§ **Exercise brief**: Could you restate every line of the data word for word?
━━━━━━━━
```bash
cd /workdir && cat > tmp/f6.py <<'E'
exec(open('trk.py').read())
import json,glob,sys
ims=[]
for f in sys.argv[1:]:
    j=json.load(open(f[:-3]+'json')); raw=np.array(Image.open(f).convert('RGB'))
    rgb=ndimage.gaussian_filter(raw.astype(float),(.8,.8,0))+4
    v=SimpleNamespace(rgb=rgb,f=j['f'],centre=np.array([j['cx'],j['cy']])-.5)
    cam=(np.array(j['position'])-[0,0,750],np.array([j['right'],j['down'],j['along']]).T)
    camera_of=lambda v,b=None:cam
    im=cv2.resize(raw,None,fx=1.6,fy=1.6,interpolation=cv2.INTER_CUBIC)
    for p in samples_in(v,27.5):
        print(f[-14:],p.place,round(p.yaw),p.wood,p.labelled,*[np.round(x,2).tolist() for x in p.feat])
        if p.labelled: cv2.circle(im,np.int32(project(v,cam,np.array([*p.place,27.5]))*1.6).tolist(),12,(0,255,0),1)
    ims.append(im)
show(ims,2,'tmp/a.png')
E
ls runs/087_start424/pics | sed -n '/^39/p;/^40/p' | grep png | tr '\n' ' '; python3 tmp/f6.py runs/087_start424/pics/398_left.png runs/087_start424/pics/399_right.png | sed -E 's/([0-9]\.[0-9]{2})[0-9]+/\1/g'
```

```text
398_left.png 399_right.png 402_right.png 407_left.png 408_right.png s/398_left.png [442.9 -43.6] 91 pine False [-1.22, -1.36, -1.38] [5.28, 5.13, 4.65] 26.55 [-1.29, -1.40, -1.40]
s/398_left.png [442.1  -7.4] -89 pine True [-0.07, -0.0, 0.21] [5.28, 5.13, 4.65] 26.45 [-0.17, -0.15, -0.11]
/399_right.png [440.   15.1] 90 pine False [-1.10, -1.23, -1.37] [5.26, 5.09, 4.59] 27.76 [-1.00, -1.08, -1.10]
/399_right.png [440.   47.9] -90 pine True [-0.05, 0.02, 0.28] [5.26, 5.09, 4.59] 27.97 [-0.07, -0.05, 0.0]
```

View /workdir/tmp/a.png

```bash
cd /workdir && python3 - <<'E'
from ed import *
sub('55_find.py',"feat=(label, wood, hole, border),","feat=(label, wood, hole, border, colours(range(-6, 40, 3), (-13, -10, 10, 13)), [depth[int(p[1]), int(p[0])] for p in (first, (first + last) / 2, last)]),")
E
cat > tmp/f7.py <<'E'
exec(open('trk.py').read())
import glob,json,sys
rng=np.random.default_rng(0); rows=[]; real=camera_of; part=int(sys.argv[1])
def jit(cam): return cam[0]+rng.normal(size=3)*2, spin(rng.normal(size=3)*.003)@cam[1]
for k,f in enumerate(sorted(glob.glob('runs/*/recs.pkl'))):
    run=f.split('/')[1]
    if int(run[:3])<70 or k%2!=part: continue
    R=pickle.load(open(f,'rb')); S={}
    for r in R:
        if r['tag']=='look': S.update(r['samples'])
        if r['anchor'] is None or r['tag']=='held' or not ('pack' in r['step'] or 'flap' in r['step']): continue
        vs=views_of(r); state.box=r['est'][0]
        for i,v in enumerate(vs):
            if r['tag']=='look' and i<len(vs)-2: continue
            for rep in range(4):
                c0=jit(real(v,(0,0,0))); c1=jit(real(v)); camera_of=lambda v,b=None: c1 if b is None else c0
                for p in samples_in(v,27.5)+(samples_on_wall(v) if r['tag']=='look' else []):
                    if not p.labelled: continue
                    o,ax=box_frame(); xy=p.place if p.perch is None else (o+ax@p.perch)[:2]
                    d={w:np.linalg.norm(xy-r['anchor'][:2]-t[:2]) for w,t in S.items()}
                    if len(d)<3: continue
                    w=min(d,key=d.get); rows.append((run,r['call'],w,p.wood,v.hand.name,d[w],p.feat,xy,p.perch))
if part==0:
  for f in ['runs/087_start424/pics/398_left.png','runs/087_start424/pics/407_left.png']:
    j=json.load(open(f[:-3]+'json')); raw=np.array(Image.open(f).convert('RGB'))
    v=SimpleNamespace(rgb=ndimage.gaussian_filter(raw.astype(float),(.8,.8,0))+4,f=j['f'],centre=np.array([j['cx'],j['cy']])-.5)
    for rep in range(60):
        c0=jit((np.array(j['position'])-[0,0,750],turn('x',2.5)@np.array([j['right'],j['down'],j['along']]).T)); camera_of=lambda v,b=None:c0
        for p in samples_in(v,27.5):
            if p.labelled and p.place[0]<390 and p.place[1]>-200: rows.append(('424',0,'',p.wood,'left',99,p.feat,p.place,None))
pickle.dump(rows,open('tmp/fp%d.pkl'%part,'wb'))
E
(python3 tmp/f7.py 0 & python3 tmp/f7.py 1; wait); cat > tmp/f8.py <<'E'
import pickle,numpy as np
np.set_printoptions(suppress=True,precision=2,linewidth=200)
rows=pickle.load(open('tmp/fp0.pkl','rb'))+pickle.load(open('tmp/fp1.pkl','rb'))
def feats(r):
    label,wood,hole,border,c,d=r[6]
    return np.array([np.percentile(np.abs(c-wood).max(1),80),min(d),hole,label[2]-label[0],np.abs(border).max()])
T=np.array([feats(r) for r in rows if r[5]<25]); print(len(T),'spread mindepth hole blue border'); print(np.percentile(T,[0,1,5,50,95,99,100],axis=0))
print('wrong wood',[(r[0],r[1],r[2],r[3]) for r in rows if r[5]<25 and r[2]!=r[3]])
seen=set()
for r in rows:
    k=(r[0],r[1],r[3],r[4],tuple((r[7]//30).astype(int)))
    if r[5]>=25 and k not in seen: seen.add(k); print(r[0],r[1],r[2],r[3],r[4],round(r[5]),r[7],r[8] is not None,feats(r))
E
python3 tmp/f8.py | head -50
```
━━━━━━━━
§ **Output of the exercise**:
```bash
cd /workdir && cat > tmp/f6.py <<'E'
exec(open('trk.py').read())
import json,glob,sys
ims=[]
for f in sys.argv[1:]:
    j=json.load(open(f[:-3]+'json')); raw=np.array(Image.open(f).convert('RGB'))
    rgb=ndimage.gaussian_filter(raw.astype(float),(.8,.8,0))+4
    v=SimpleNamespace(rgb=rgb,f=j['f'],centre=np.array([j['cx'],j['cy']])-.5)
    cam=(np.array(j['position'])-[0,0,750],np.array([j['right'],j['down'],j['along']]).T)
    camera_of=lambda v,b=None:cam
    im=cv2.resize(raw,None,fx=1.6,fy=1.6,interpolation=cv2.INTER_CUBIC)
    for p in samples_in(v,27.5):
        print(f[-14:],p.place,round(p.yaw),p.wood,p.labelled,*[np.round(x,2).tolist() for x in p.feat])
        if p.labelled: cv2.circle(im,np.int32(project(v,cam,np.array([*p.place,27.5]))*1.6).tolist(),12,(0,255,0),1)
    ims.append(im)
show(ims,2,'tmp/a.png')
E
ls runs/087_start424/pics | sed -n '/^39/p;/^40/p' | grep png | tr '\n' ' '; python3 tmp/f6.py runs/087_start424/pics/398_left.png runs/087_start424/pics/399_right.png | sed -E 's/([0-9]\.[0-9]{2})[0-9]+/\1/g'
```

```text
398_left.png 399_right.png 402_right.png 407_left.png 408_right.png s/398_left.png [442.9 -43.6] 91 pine False [-1.22, -1.36, -1.38] [5.28, 5.13, 4.65] 26.55 [-1.29, -1.40, -1.40]
s/398_left.png [442.1  -7.4] -89 pine True [-0.07, -0.0, 0.21] [5.28, 5.13, 4.65] 26.45 [-0.17, -0.15, -0.11]
/399_right.png [440.   15.1] 90 pine False [-1.10, -1.23, -1.37] [5.26, 5.09, 4.59] 27.76 [-1.00, -1.08, -1.10]
/399_right.png [440.   47.9] -90 pine True [-0.05, 0.02, 0.28] [5.26, 5.09, 4.59] 27.97 [-0.07, -0.05, 0.0]
```

View /workdir/tmp/a.png

```bash
cd /workdir && python3 - <<'E'
from ed import *
sub('55_find.py',"feat=(label, wood, hole, border),","feat=(label, wood, hole, border, colours(range(-6, 40, 3), (-13, -10, 10, 13)), [depth[int(p[1]), int(p[0])] for p in (first, (first + last) / 2, last)]),")
E
cat > tmp/f7.py <<'E'
exec(open('trk.py').read())
import glob,json,sys
rng=np.random.default_rng(0); rows=[]; real=camera_of; part=int(sys.argv[1])
def jit(cam): return cam[0]+rng.normal(size=3)*2, spin(rng.normal(size=3)*.003)@cam[1]
for k,f in enumerate(sorted(glob.glob('runs/*/recs.pkl'))):
    run=f.split('/')[1]
    if int(run[:3])<70 or k%2!=part: continue
    R=pickle.load(open(f,'rb')); S={}
    for r in R:
        if r['tag']=='look': S.update(r['samples'])
        if r['anchor'] is None or r['tag']=='held' or not ('pack' in r['step'] or 'flap' in r['step']): continue
        vs=views_of(r); state.box=r['est'][0]
        for i,v in enumerate(vs):
            if r['tag']=='look' and i<len(vs)-2: continue
            for rep in range(4):
                c0=jit(real(v,(0,0,0))); c1=jit(real(v)); camera_of=lambda v,b=None: c1 if b is None else c0
                for p in samples_in(v,27.5)+(samples_on_wall(v) if r['tag']=='look' else []):
                    if not p.labelled: continue
                    o,ax=box_frame(); xy=p.place if p.perch is None else (o+ax@p.perch)[:2]
                    d={w:np.linalg.norm(xy-r['anchor'][:2]-t[:2]) for w,t in S.items()}
                    if len(d)<3: continue
                    w=min(d,key=d.get); rows.append((run,r['call'],w,p.wood,v.hand.name,d[w],p.feat,xy,p.perch))
if part==0:
  for f in ['runs/087_start424/pics/398_left.png','runs/087_start424/pics/407_left.png']:
    j=json.load(open(f[:-3]+'json')); raw=np.array(Image.open(f).convert('RGB'))
    v=SimpleNamespace(rgb=ndimage.gaussian_filter(raw.astype(float),(.8,.8,0))+4,f=j['f'],centre=np.array([j['cx'],j['cy']])-.5)
    for rep in range(60):
        c0=jit((np.array(j['position'])-[0,0,750],turn('x',2.5)@np.array([j['right'],j['down'],j['along']]).T)); camera_of=lambda v,b=None:c0
        for p in samples_in(v,27.5):
            if p.labelled and p.place[0]<390 and p.place[1]>-200: rows.append(('424',0,'',p.wood,'left',99,p.feat,p.place,None))
pickle.dump(rows,open('tmp/fp%d.pkl'%part,'wb'))
E
(python3 tmp/f7.py 0 & python3 tmp/f7.py 1; wait); cat > tmp/f8.py <<'E'
import pickle,numpy as np
np.set_printoptions(suppress=True,precision=2,linewidth=200)
rows=pickle.load(open('tmp/fp0.pkl','rb'))+pickle.load(open('tmp/fp1.pkl','rb'))
def feats(r):
    label,wood,hole,border,c,d=r[6]
    return np.array([np.percentile(np.abs(c-wood).max(1),80),min(d),hole,label[2]-label[0],np.abs(border).max()])
T=np.array([feats(r) for r in rows if r[5]<25]); print(len(T),'spread mindepth hole blue border'); print(np.percentile(T,[0,1,5,50,95,99,100],axis=0))
print('wrong wood',[(r[0],r[1],r[2],r[3]) for r in rows if r[5]<25 and r[2]!=r[3]])
seen=set()
for r in rows:
    k=(r[0],r[1],r[3],r[4],tuple((r[7]//30).astype(int)))
    if r[5]>=25 and k not in seen: seen.add(k); print(r[0],r[1],r[2],r[3],r[4],round(r[5]),r[7],r[8] is not None,feats(r))
E
python3 tmp/f8.py | head -50
```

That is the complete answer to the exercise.